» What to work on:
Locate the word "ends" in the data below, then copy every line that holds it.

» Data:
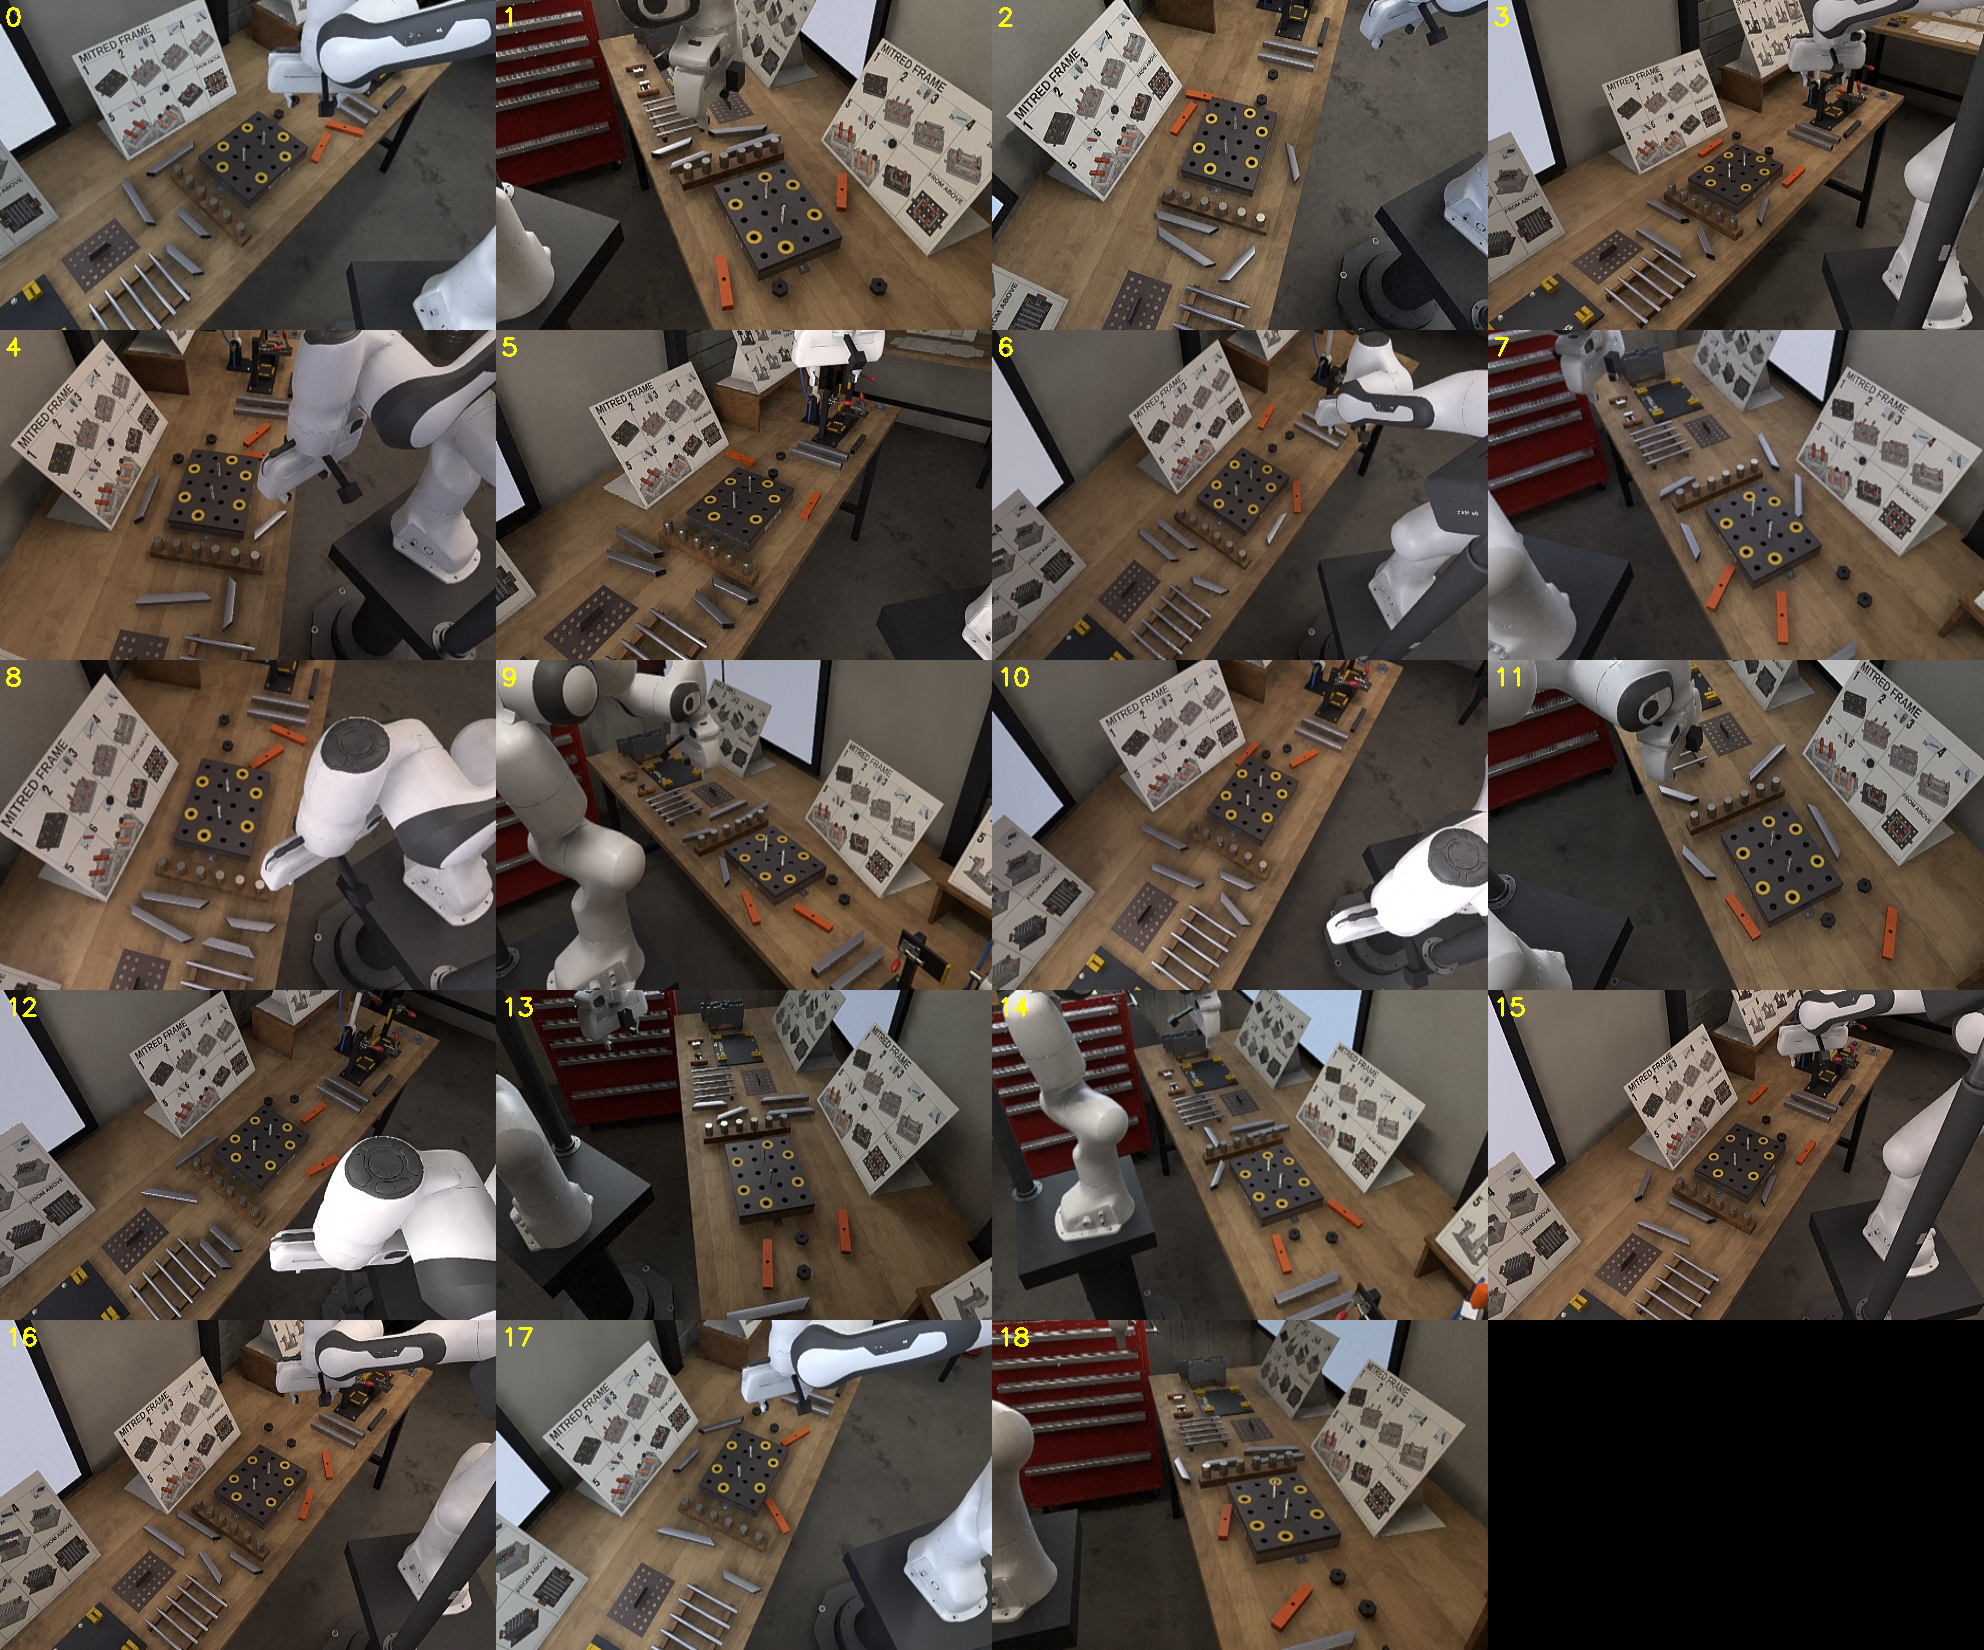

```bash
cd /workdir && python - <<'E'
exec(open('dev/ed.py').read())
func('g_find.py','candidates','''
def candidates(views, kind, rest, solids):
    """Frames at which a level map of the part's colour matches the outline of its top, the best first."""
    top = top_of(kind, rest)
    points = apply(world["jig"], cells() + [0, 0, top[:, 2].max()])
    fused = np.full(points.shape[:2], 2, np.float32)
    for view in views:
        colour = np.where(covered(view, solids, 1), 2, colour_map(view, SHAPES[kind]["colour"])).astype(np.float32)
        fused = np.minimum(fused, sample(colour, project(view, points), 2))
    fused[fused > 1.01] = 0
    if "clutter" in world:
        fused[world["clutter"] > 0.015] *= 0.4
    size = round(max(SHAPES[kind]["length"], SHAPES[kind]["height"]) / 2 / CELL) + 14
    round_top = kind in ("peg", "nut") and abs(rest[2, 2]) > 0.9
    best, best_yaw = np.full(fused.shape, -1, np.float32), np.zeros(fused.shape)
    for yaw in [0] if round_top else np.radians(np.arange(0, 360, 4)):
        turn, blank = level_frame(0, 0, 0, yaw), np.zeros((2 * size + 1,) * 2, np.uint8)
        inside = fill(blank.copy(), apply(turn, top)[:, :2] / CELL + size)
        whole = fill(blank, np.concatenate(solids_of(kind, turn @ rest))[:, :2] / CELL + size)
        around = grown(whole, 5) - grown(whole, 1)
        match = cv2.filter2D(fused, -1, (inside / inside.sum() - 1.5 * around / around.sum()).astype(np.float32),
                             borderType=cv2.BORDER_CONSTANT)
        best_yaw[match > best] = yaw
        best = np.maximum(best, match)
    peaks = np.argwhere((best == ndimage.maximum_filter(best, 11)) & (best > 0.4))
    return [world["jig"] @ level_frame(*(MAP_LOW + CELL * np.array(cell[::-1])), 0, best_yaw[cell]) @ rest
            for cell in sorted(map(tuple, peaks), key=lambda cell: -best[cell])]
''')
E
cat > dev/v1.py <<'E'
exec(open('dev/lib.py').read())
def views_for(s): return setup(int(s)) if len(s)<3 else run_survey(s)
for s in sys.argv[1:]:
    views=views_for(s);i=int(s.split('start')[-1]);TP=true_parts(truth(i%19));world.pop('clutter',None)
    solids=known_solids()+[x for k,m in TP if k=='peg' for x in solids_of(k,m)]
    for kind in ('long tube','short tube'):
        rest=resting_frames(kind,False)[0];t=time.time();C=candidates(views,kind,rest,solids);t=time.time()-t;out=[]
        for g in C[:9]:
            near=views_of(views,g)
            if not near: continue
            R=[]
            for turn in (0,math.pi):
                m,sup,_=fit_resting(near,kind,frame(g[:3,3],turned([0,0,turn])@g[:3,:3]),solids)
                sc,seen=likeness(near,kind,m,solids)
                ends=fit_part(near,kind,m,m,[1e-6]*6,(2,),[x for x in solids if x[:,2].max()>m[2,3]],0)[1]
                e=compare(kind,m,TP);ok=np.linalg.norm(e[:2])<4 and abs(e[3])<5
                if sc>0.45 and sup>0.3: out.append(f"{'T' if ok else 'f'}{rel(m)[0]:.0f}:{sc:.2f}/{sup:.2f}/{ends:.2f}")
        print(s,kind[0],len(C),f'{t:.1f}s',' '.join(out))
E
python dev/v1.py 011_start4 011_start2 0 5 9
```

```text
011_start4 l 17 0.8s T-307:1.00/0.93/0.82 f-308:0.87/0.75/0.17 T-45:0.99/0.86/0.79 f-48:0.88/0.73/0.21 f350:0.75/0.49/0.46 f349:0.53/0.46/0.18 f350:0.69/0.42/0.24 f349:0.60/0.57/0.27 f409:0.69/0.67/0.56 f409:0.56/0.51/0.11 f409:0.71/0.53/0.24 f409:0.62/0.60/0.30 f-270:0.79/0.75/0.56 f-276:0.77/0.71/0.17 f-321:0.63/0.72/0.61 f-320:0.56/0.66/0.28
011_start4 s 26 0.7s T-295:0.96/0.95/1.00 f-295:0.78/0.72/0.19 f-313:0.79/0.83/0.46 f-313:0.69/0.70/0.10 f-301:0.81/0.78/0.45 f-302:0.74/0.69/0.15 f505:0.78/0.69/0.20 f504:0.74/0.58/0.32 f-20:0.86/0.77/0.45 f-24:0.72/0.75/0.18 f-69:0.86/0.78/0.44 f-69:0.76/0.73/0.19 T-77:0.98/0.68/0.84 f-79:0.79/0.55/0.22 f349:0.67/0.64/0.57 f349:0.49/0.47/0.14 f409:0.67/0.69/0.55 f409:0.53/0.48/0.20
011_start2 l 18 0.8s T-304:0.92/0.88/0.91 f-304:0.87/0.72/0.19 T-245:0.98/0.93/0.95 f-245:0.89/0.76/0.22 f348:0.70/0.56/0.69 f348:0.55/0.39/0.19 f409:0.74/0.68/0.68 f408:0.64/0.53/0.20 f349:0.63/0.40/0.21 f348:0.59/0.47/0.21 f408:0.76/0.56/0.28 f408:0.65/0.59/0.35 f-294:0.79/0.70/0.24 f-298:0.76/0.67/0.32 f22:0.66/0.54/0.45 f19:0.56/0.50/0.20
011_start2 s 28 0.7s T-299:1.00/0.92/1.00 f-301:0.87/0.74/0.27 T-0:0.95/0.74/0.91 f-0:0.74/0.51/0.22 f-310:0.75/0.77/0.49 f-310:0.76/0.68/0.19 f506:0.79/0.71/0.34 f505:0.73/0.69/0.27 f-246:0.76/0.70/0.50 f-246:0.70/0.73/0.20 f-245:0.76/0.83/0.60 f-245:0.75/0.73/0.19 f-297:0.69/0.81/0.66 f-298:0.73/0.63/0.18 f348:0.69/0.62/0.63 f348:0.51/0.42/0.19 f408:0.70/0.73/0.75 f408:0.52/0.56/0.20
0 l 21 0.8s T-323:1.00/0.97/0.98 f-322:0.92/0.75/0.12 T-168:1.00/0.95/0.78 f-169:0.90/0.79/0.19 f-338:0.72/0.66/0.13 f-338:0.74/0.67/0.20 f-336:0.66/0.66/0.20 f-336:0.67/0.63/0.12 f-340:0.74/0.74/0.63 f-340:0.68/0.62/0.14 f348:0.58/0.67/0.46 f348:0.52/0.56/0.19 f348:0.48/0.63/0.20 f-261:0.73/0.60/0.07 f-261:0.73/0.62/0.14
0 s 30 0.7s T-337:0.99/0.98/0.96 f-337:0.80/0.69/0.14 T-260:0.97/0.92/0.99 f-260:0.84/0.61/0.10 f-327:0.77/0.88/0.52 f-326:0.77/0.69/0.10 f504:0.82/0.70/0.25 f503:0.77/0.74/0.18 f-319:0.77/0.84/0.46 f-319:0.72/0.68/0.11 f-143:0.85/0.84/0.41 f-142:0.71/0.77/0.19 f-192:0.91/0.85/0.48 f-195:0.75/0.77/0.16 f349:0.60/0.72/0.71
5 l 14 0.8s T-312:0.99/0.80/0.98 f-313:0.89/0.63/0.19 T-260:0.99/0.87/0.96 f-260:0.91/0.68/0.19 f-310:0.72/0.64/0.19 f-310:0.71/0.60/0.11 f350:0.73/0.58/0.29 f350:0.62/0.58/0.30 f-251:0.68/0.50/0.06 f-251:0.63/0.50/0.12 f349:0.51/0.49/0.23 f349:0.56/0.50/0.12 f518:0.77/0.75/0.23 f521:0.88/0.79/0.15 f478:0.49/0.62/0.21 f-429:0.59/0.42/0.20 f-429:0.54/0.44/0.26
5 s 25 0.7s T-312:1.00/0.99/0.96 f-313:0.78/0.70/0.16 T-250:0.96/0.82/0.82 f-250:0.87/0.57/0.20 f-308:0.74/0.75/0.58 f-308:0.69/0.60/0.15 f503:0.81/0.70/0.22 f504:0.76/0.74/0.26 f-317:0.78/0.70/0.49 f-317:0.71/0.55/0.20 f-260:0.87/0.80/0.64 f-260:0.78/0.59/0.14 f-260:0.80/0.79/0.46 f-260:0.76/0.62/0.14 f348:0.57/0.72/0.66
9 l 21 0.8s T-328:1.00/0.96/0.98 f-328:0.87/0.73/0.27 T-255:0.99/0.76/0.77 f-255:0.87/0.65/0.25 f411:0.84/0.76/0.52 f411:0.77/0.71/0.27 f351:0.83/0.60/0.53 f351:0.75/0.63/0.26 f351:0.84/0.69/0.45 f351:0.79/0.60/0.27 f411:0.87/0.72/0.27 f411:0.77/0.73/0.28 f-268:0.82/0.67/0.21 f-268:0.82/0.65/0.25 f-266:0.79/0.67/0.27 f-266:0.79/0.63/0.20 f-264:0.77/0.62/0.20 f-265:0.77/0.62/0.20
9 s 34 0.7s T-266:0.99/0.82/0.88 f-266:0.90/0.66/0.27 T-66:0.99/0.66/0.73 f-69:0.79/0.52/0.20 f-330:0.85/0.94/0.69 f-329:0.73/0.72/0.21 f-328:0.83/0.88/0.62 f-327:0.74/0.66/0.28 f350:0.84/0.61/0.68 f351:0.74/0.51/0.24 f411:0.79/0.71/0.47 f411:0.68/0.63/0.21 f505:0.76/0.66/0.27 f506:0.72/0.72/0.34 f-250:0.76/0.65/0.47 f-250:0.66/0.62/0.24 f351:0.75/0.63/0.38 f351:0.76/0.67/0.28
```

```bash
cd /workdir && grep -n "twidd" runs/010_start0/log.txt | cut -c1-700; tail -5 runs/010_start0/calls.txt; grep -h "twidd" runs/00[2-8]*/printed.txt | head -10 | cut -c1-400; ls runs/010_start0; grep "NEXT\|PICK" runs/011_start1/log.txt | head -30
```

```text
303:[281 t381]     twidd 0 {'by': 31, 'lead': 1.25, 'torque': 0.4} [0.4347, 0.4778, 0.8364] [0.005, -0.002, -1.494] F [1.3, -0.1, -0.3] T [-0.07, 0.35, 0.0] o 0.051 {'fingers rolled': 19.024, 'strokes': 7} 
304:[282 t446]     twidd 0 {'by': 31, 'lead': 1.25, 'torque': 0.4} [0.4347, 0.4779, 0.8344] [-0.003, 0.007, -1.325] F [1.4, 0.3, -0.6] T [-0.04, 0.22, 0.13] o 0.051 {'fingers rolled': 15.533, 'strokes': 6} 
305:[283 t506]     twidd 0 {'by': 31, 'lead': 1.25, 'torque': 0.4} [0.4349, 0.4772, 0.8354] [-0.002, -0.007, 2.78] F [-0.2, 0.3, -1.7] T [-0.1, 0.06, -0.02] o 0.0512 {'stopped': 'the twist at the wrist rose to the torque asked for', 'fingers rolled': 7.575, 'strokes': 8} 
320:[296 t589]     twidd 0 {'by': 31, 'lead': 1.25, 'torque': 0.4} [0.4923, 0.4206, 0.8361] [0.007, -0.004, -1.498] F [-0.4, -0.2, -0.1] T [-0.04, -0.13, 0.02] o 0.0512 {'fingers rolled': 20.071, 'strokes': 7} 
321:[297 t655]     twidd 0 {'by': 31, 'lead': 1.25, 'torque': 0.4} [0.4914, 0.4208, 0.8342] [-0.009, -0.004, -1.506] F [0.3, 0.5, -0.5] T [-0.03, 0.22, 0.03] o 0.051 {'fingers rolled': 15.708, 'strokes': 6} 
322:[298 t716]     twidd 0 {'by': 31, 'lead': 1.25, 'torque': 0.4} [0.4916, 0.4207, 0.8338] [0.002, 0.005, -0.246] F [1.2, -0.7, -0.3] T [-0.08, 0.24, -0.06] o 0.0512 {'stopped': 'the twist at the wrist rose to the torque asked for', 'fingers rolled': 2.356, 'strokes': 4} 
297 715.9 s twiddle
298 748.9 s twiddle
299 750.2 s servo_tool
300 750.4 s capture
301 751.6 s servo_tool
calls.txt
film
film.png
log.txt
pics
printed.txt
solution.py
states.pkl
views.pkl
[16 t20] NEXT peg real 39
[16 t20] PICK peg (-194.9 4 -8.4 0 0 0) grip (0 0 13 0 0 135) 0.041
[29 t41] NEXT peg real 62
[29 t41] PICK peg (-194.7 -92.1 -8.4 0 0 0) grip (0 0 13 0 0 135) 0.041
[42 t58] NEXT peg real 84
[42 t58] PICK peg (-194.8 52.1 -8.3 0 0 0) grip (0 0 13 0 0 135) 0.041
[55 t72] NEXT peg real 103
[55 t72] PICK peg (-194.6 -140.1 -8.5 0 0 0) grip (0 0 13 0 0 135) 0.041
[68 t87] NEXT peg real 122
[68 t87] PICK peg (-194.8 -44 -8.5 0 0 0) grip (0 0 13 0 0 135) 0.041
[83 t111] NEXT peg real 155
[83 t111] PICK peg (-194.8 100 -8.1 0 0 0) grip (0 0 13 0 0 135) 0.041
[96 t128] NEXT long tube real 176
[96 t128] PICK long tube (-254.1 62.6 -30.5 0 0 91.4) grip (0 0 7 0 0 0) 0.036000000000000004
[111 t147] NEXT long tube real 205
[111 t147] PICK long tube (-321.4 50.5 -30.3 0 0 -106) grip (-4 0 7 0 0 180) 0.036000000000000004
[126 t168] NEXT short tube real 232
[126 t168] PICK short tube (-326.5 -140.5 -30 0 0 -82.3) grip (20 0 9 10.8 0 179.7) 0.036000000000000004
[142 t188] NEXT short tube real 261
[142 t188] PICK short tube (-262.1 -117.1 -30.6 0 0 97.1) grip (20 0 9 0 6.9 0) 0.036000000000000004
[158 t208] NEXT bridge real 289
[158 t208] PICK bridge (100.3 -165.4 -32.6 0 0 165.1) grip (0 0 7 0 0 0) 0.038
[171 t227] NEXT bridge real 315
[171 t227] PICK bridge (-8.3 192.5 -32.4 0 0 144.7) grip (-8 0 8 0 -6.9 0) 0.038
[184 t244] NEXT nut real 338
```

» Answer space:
                ends=fit_part(near,kind,m,m,[1e-6]*6,(2,),[x for x in solids if x[:,2].max()>m[2,3]],0)[1]
                if sc>0.45 and sup>0.3: out.append(f"{'T' if ok else 'f'}{rel(m)[0]:.0f}:{sc:.2f}/{sup:.2f}/{ends:.2f}")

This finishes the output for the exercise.